Конечно, я сразу понял, что Кира не могла нанести столь сильный удар. Меня очень смутила сцена у сауны, когда вернувшаяся Юлия позвала Киру, и та, одетая в ее купальный костюм и шапочку, снова прошла в сауну, где они и обменялись одеждой. Поэтому им и пришлось использовать для мокрого купальника корзину с чистым бельем. Вот вам и вся загадка этого преступления.
Все посмотрели на Юлию. Она сидела спокойно, глядя перед собой. В отличие от сцены в гостиной, когда она потеряла сознание, теперь женщина была спокойна, очень спокойна.
– Они были ублюдками, – убежденно сказала Юлия, – настоящей мразью. Виктору я надоела, и он решил развлечься, устроив мне… в общем, их было двое. Он и его брат. Я для того и приехала вместе с Юрием сюда, чтобы им отомстить. Убить, разорвать этих котов своими руками. И я очень довольна, что мне это удалось. Вы слышите меня, я очень довольна, что своими руками удавила двух мерзавцев.
Все ошеломленно молчали.
– Он прав, Юля? – тихо спросил Олег. – Все так было, как он рассказал?
Инна отшатнулась от Юлии.
– Да, – ответила женщина, – все так и было. Только я не хотела убивать Виктора сразу. Хотела с ним поговорить. А он уже был выпивши. Как увидел меня в своем номере, так и стал в постель тянуть, вспомнил прошлое. Ему одной Инны было мало. Вот тогда я и решила, что он жить не должен.
– А с Юрой?
Юлия расстегнула блузку, сорвала с себя лифчик, показывая свою грудь. На ней были темные багровые пятна.
– Он сразу догадался, что ударить ножом могла только я. И избил меня в ту ночь, требуя все рассказать. Но я ничего не сказала. Тогда он решил найти деньги и взял ключи, чтобы поискать у Киры. Я видела, как он туда шел. И взяла его пистолет. Дверь в номер была открыта. Я вошла туда и сразу выстрелила. А потом бросила пистолет. Ни о чем больше думать не хотелось. Но Кира настояла на том, чтобы туда вернуться. Я не смогла, и тогда она пошла сама.
– Юля, – тихо сказала Инна, – ты меня прости. Я ведь ничего не знала. Я ничего не знала.
Она громко заплакала. За ней заплакала и Света. Последней разрыдалась Юлия. Появившаяся стюардесса ничего не понимала. Мужчины сидели хмурые и мрачные.
– А почему вы не рассказали всю правду комиссару? – спросил Рауф. – Он мог бы вас понять.
– Возможно, – кивнул Дронго, – а возможно, и нет. Там свое традиционное, патриархальное общество. Вряд ли Юля набралась бы храбрости рассказать обо всем чужому человеку. Синяки к моменту, когда состоится суд, наверняка бы прошли. А говорить о том, что ее бил бывший друг или его брат… Для суда это был бы не очень убедительный аргумент. За это нельзя убивать двоих мужчин. Здесь вам не феминистский Запад, где ее могли бы оправдать. Здесь ее ждало бы пожизненное заключение.
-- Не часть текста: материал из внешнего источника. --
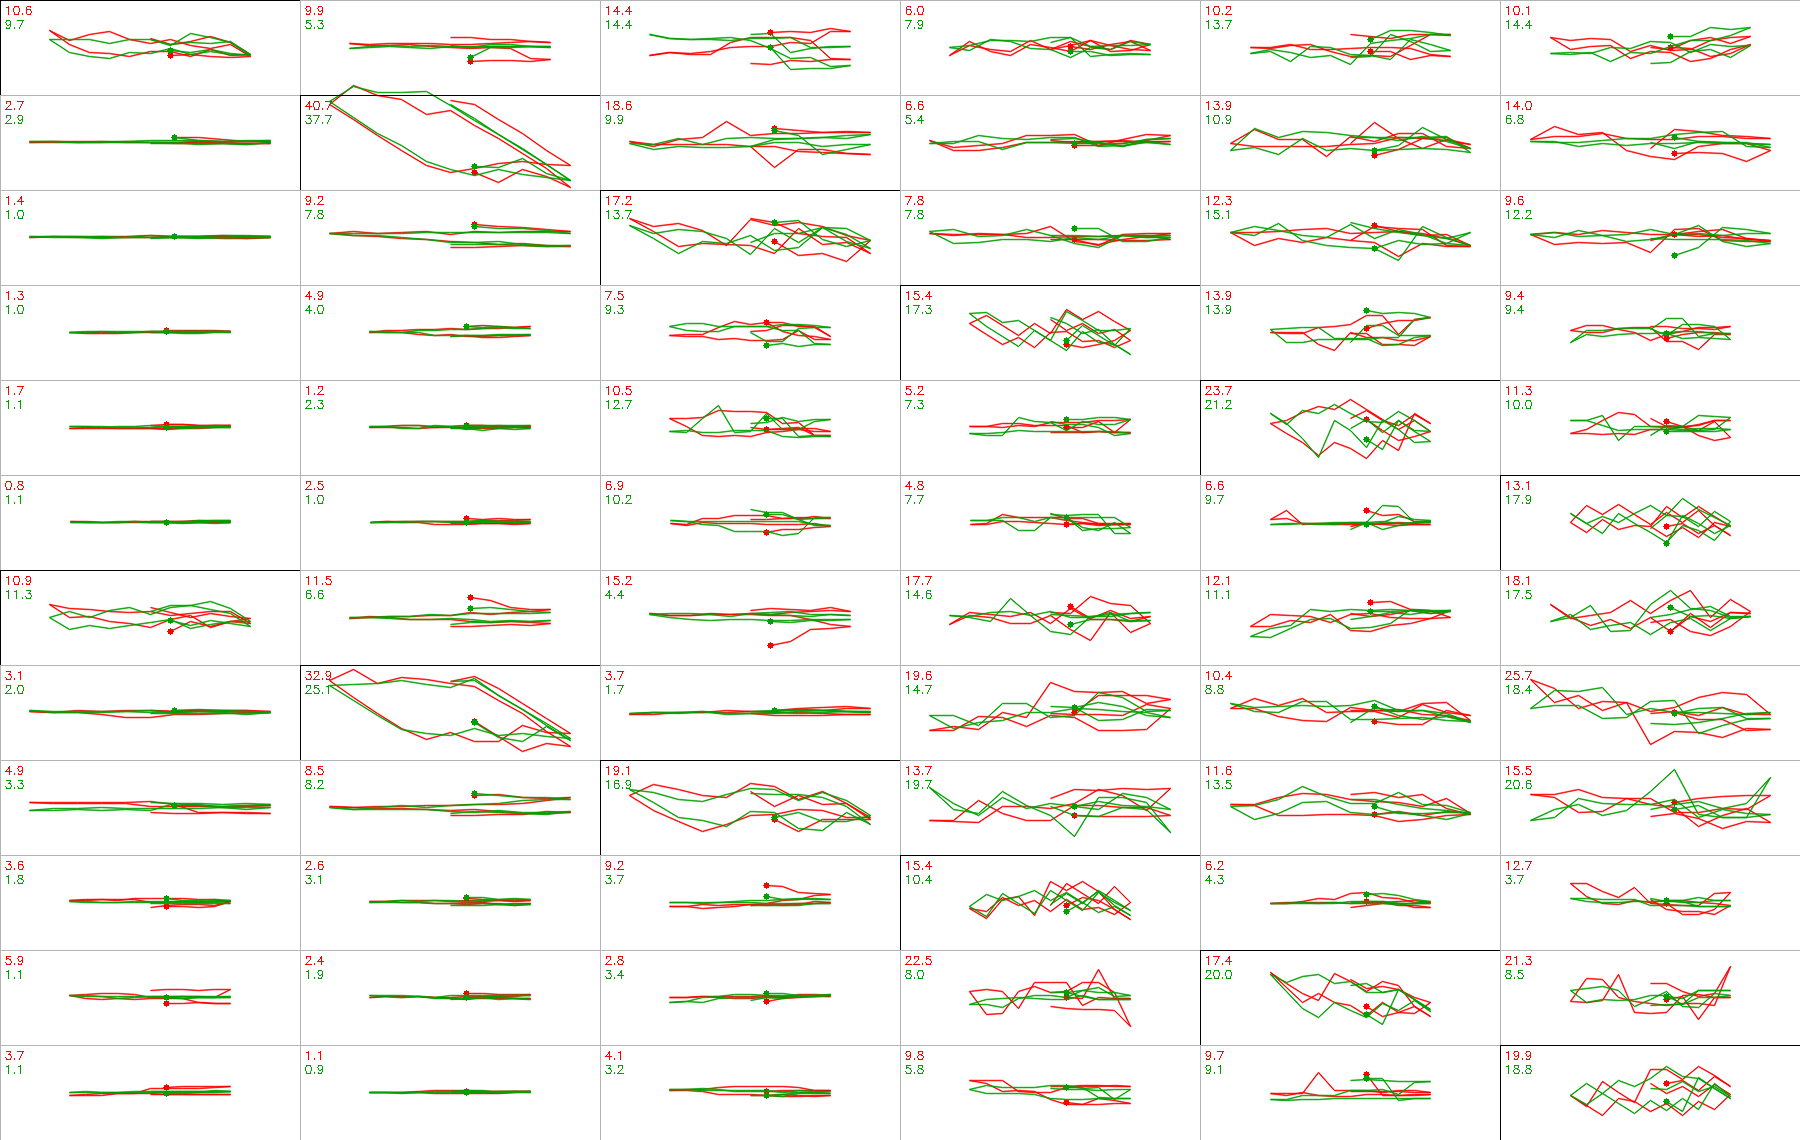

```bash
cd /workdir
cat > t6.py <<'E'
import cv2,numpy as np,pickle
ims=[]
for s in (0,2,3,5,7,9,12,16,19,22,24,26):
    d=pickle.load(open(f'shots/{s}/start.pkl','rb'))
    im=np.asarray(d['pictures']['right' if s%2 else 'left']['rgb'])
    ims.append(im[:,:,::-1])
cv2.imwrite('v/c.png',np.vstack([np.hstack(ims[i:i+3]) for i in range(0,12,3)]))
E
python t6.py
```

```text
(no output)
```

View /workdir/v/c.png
– А вы альтруист, – угрюмо сказал Олег.
– Дело не в этом, – возразил Дронго. – Просто я вспомнил еще о ребенке Юлии. У нее погиб муж, и она одна воспитывает ребенка. Может, это действительно альтруизм, но я обязан был помнить и об этом.
В салоне наступило молчание.
– Вы правильно поступили, – горячо сказал Рауф, – вы оказались умнее нас всех. Умнее и благороднее.
Инна взглянула сквозь слезы на Дронго. Юлия тоже посмотрела на него. Но в глазах была пустота, словно океан был осушен и его больше не существовало. Дронго отвернулся, чтобы не смотреть в ее глаза.
Через два часа, когда самолет пошел на посадку, Юлия вдруг встала и, подойдя к Дронго, тихо сказала:
– Спасибо.
И больше они не сказали ни слова, пока не вышли из самолета. А в аэропорту Юлию встречала ее дочь, приехавшая туда с тетей. Обнимая дочку, молодая женщина взглянула на Дронго и разрыдалась. Он прошел мимо, подмигнув девоч ке, которая смотрела на него и не понимала, почему мама так горько плачет.